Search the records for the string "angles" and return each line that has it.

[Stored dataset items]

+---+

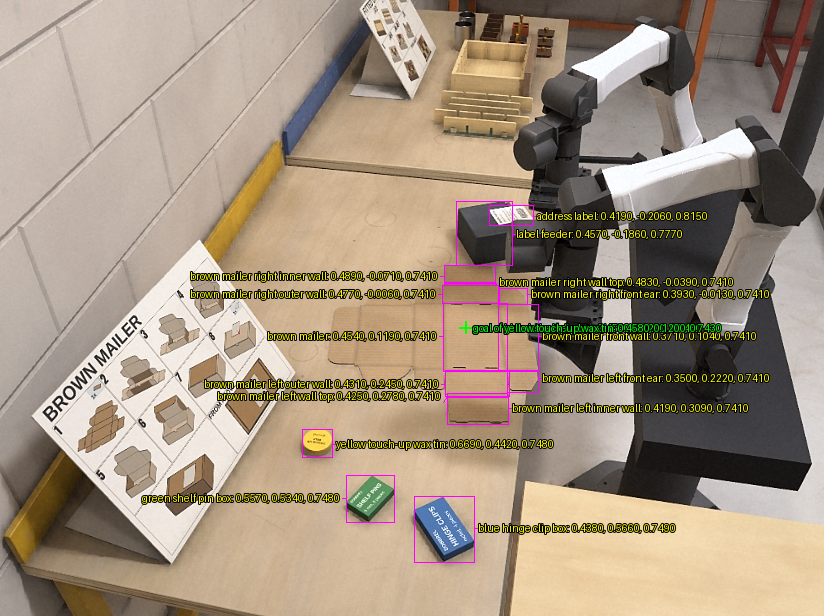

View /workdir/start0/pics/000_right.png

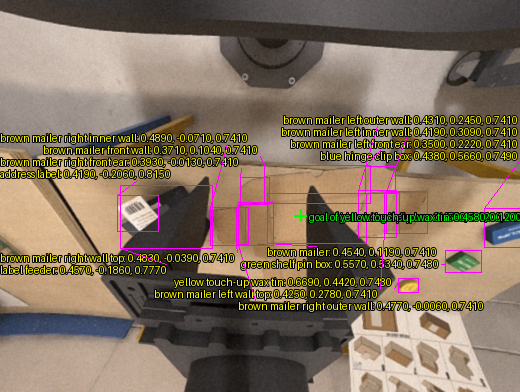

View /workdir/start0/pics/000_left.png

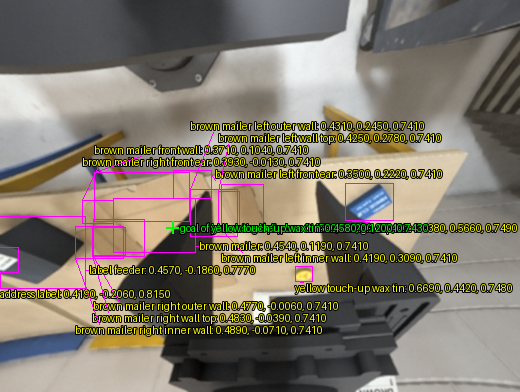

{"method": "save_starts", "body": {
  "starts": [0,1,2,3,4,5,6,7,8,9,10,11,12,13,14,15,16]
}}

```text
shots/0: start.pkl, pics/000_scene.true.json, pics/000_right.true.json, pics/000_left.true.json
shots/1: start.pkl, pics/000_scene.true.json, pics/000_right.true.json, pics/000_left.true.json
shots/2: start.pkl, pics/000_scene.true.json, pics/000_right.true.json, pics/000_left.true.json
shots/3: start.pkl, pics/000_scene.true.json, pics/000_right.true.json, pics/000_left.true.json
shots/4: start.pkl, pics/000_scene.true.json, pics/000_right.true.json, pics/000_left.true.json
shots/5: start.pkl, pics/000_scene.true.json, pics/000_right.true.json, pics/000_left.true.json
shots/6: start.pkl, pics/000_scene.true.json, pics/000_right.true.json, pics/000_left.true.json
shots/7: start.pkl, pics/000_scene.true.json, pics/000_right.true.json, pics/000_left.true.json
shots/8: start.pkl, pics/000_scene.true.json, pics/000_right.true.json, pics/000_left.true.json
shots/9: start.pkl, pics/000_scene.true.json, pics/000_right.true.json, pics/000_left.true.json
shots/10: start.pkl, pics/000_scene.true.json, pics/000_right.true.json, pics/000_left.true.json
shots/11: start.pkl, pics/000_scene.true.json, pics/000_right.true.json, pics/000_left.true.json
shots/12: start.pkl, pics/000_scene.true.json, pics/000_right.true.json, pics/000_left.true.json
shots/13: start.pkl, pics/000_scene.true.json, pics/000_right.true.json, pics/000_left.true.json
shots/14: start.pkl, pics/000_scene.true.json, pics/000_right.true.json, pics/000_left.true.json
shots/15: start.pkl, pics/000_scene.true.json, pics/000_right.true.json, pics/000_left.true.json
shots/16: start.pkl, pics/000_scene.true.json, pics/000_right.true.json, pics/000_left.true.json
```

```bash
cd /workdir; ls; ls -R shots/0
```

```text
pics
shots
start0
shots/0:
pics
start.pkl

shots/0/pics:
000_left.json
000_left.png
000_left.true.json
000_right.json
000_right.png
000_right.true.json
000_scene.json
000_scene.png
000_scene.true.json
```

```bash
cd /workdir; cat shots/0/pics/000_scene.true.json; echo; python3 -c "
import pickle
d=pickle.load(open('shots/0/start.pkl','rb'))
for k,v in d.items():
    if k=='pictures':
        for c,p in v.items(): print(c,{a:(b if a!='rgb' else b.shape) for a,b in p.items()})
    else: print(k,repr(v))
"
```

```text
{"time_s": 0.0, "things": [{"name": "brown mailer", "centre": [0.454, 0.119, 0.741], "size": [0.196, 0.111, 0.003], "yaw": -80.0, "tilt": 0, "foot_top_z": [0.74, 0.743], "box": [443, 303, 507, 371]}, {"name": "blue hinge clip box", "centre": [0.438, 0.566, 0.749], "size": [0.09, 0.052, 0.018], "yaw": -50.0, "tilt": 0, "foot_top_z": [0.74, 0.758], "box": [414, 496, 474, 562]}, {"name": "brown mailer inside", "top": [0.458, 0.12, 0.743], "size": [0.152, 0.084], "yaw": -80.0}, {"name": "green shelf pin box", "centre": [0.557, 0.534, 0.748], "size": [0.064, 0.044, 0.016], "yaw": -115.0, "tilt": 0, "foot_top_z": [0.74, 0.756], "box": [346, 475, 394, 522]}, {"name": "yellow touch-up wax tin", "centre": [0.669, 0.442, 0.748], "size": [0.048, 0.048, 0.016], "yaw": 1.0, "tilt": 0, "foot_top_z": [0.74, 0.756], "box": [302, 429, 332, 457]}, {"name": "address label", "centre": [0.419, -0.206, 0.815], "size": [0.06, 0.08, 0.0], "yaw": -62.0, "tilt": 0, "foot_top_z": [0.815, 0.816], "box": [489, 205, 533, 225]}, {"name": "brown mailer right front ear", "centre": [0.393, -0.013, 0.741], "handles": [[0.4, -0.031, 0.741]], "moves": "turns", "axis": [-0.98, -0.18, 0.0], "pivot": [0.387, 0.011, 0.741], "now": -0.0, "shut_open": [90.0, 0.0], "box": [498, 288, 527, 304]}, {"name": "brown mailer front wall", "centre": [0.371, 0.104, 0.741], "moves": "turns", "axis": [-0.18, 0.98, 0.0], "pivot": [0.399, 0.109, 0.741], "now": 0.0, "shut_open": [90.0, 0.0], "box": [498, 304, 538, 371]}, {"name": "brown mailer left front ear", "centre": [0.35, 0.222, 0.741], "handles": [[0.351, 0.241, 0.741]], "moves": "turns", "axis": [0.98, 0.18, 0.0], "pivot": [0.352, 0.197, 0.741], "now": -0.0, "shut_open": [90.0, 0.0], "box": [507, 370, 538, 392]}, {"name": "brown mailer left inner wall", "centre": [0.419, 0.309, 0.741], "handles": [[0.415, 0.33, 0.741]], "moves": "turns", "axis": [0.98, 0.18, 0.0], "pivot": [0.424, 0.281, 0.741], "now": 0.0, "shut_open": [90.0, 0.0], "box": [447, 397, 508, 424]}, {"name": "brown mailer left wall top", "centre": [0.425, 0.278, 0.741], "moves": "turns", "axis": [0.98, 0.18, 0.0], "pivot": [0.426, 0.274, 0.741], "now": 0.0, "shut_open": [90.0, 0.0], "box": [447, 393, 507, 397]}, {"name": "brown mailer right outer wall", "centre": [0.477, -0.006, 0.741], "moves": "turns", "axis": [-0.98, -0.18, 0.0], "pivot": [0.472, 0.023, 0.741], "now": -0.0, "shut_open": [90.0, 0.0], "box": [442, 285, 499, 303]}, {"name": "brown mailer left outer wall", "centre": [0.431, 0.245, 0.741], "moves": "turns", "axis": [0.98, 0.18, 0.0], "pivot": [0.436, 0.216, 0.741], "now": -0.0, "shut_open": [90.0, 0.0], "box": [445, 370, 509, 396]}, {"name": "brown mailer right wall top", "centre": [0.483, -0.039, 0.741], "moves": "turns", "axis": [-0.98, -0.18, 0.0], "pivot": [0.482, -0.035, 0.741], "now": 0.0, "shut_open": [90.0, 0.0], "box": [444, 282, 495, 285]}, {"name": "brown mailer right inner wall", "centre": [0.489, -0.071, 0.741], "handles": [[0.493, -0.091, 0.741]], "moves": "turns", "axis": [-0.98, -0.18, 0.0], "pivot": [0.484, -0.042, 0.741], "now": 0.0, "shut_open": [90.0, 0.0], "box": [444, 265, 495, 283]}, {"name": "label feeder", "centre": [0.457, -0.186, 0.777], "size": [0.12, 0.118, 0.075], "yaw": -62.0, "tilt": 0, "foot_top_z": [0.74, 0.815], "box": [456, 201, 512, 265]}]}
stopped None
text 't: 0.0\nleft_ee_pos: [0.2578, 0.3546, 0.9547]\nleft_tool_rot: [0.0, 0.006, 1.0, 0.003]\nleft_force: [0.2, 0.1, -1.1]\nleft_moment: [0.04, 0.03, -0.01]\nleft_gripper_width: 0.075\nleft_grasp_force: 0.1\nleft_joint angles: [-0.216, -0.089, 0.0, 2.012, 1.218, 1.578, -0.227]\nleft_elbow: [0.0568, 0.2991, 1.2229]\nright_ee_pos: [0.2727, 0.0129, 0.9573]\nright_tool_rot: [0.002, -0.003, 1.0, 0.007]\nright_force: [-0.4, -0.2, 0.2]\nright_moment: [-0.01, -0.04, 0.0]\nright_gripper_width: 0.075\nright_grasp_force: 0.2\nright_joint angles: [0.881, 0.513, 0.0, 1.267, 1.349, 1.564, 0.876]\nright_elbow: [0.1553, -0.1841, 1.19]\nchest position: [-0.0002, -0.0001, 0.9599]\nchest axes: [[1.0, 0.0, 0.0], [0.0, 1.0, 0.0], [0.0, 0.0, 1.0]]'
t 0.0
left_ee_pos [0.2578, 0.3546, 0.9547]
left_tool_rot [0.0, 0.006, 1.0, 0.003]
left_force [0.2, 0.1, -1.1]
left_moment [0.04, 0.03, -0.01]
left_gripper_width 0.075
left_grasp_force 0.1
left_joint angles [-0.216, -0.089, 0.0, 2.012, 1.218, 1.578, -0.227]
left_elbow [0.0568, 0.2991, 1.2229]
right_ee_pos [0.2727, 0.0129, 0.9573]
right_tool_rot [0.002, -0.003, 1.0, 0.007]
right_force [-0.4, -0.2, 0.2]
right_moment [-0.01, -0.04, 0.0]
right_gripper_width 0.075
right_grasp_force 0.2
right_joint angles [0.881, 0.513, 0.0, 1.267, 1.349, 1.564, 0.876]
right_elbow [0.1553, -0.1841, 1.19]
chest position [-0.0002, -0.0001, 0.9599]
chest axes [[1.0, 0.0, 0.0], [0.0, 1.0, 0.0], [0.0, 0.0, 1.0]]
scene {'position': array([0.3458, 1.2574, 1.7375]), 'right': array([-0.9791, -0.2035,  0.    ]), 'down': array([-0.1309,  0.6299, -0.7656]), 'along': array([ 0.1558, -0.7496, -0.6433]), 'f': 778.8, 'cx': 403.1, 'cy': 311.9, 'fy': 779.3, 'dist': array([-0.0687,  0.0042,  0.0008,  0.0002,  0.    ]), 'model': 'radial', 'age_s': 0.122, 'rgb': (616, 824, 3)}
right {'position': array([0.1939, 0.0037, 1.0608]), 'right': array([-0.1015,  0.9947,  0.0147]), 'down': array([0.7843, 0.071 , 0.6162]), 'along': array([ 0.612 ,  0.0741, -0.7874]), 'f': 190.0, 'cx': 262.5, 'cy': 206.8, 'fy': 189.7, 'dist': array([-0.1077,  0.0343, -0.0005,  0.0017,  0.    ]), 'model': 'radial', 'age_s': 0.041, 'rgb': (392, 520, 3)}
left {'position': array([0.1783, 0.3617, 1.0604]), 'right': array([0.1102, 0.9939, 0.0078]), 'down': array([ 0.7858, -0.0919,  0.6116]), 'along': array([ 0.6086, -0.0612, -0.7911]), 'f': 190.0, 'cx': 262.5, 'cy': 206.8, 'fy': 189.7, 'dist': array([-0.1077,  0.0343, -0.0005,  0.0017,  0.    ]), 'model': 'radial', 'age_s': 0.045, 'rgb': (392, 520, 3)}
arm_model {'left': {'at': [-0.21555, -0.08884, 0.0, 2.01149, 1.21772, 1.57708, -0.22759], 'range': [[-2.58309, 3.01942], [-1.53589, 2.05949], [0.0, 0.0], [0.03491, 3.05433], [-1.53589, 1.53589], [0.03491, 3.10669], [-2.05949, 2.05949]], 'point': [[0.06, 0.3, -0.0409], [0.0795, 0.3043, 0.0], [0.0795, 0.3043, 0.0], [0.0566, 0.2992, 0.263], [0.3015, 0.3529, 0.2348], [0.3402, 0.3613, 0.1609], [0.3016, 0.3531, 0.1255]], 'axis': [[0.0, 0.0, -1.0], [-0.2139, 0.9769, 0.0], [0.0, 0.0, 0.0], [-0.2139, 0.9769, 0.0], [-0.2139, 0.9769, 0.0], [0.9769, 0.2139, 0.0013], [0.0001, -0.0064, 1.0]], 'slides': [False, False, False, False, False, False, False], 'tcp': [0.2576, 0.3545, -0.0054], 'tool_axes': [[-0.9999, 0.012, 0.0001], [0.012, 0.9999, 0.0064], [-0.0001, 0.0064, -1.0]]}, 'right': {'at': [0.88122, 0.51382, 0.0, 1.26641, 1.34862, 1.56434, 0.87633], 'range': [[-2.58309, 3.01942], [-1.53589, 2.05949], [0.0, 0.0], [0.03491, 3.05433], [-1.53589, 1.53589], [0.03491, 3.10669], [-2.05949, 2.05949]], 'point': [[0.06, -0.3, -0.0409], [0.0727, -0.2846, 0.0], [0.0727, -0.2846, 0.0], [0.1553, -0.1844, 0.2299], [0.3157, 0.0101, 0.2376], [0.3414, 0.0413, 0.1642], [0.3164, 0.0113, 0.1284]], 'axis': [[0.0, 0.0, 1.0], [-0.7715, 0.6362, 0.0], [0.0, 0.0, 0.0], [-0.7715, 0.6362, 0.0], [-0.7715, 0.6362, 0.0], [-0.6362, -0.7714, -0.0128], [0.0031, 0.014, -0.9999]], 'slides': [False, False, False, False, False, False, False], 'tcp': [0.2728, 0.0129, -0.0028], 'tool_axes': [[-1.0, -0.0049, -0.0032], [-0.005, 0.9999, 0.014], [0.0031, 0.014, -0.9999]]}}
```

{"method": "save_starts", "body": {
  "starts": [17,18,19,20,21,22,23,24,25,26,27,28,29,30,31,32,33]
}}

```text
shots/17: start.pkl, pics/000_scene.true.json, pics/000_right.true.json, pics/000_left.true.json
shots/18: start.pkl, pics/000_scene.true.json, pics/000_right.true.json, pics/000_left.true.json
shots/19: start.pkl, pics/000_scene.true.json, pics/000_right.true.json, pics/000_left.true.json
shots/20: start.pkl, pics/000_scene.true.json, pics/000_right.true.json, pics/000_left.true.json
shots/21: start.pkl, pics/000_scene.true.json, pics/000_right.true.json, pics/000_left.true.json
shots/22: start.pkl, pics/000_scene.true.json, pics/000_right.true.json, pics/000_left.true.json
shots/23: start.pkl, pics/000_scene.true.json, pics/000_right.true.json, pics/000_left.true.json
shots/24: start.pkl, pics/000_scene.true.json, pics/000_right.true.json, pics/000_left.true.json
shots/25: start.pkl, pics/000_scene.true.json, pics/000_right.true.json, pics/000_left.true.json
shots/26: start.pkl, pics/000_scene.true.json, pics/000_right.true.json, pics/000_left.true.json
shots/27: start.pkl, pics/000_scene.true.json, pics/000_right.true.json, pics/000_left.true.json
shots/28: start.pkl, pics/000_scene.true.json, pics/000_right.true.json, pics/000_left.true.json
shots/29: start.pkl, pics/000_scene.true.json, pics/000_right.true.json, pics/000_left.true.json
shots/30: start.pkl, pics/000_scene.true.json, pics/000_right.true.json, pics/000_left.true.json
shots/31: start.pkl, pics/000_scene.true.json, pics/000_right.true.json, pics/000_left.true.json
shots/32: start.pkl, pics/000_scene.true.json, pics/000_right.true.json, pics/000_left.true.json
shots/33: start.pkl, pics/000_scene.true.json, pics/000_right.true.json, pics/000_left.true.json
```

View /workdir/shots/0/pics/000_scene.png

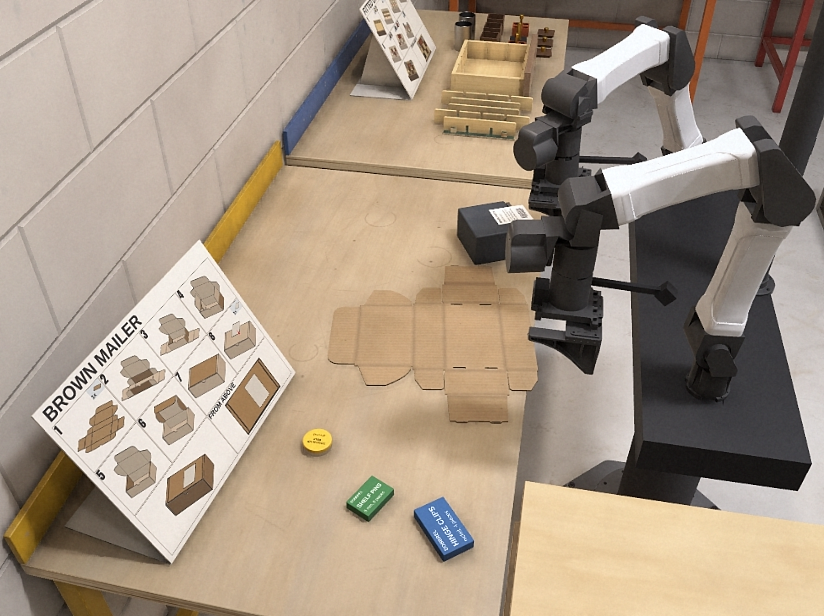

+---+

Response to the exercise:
text 't: 0.0\nleft_ee_pos: [0.2578, 0.3546, 0.9547]\nleft_tool_rot: [0.0, 0.006, 1.0, 0.003]\nleft_force: [0.2, 0.1, -1.1]\nleft_moment: [0.04, 0.03, -0.01]\nleft_gripper_width: 0.075\nleft_grasp_force: 0.1\nleft_joint angles: [-0.216, -0.089, 0.0, 2.012, 1.218, 1.578, -0.227]\nleft_elbow: [0.0568, 0.2991, 1.2229]\nright_ee_pos: [0.2727, 0.0129, 0.9573]\nright_tool_rot: [0.002, -0.003, 1.0, 0.007]\nright_force: [-0.4, -0.2, 0.2]\nright_moment: [-0.01, -0.04, 0.0]\nright_gripper_width: 0.075\nright_grasp_force: 0.2\nright_joint angles: [0.881, 0.513, 0.0, 1.267, 1.349, 1.564, 0.876]\nright_elbow: [0.1553, -0.1841, 1.19]\nchest position: [-0.0002, -0.0001, 0.9599]\nchest axes: [[1.0, 0.0, 0.0], [0.0, 1.0, 0.0], [0.0, 0.0, 1.0]]'
left_joint angles [-0.216, -0.089, 0.0, 2.012, 1.218, 1.578, -0.227]
right_joint angles [0.881, 0.513, 0.0, 1.267, 1.349, 1.564, 0.876]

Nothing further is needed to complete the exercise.